2.7 Corporate Authority and Due Authorization. San Xxxxxxxx has full corporate power and authority to enter into the
Agreement and to carry out its obligations hereunder. Execution of the Agreement and performance by San Xxxxxxxx
hereunder have been duly authorized by all requisite corporate action on the part of San Xxxxxxxx, and the Agreement
constitutes a valid and binding obligation of San Xxxxxxxx and performance hereunder will not violate any provision of the
Articles of Incorporation, Bylaws, agreements, mortgages or other commitments of San Xxxxxxxx.
Section 3
Representations and Warranties of Xxxxxx
Xxxxxx represents and warrants to, and covenants with, San Xxxxxxxx as follows:
3.1 Employment. Xxxxxx hereby accepts employment by San Xxxxxxxx for the services performed pursuant to this
Agreement. The services performed by Xxxxxx hereunder have been personally rendered by Xxxxxx and persons whom he
employs or contracts with in the regular course of business.
3.2 Sophisticated Investors. Xxxxxx represents and warrants that, by reason of income, net assets, education, background
and business acumen, Xxxxxx has the experience and knowledge to evaluate the risks and merits attendant to an investment
in Common Shares in the capital stock of San Xxxxxxxx, either singly or through the aid and assistance of a competent
professional, and is fully capable of bearing the economic risk of loss of the total investment of services.
3.3 Suitability of Investment. Prior to the execution of the Agreement, Xxxxxx shall have provided the services outlined in
the respective Counterpart Signature Pages to San Xxxxxxxx, and Xxxxxx fully believes that an investment in Common
Shares in the capital stock of San Xxxxxxxx is a suitable investment for Xxxxxx
3.4 Limitation on Services. None of the services rendered by Xxxxxx and paid for by the issuance of the Shares shall be
services related to any "capital raising" transaction.

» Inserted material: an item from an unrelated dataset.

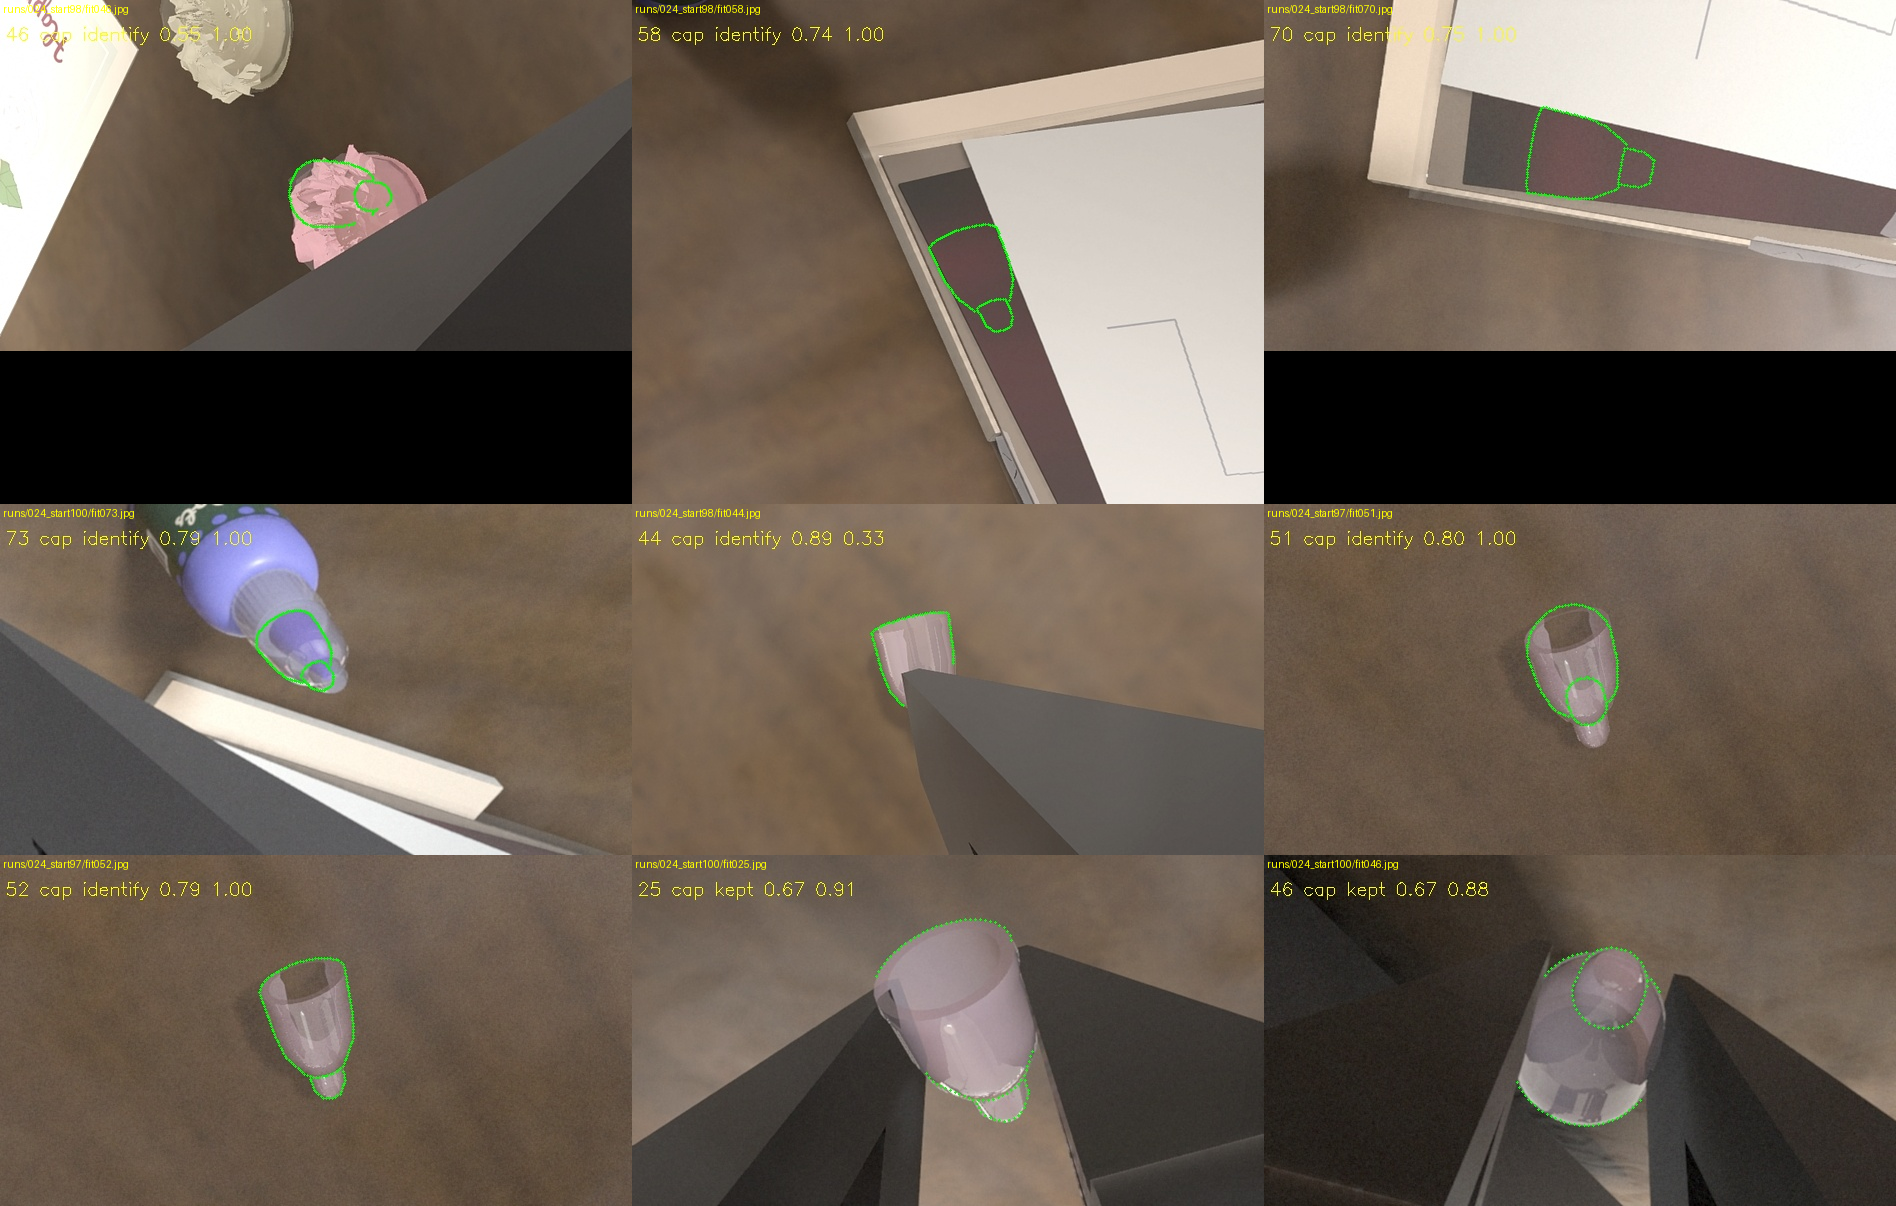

3.5 Authority and Authorization. Xxxxxx has full power and authority to enter into the Agreement and carry out the
obligations hereunder. Execution of the Agreement and performance by Xxxxxx hereunder constitutes a valid and binding
obligation of Xxxxxx and performance hereunder will not violate any other agreement to which he is a party.
Section 4
Indemnity
4.1 San Xxxxxxxx and Xxxxxx agree to indemnify and hold the other harmless for any loss or damage resulting from any
misstatement of a material fact or omission to state a material fact by the other contained herein or contained in the S-8
Registration Statement of San Xxxxxxxx to be filed hereunder, to the extent that any misstatement or omission contained in
the Registration Statement was based upon information supplied by the other.
Section 5
Termination
5.1 Prior to the performance of services hereunder, the Agreement may be terminated (1) by mutual consent of San
Xxxxxxxx and Xxxxxx in writing; (2) by either the Directors of San Xxxxxxxx or Xxxxxx if there has been a material
misrepresentation or material breach of any warranty or covenant by the other party; and (3) shall automatically terminate
at the expiration of the term hereof, provided, however, all representations and warranties shall survive the termination
hereof; provided, further, however, that any obligation of San Xxxxxxxx to pay for any services actually rendered by Xxxxxx
hereunder shall survive any such termination.
Section 6
General Provisions
6.1 Further Assurances. At any time, and from time to time, after the execution hereof, each party will execute such
additional instruments and take such action as may be reasonably requested by the other party to carry out the intent and
purposes of the Agreement.
6.2 Notices. All notices and other communications hereunder shall be in writing and shall be deemed to have been given if
delivered in person or sent by prepaid first-class registered, over night or certified mail.
6.3 Entire Agreement. The Agreement constitutes the entire agreement between the parties and supersedes and cancels
any other agreement, representation, or communication, whether oral or written, between the parties hereto relating to the
transactions contemplated herein or the subject matter hereof.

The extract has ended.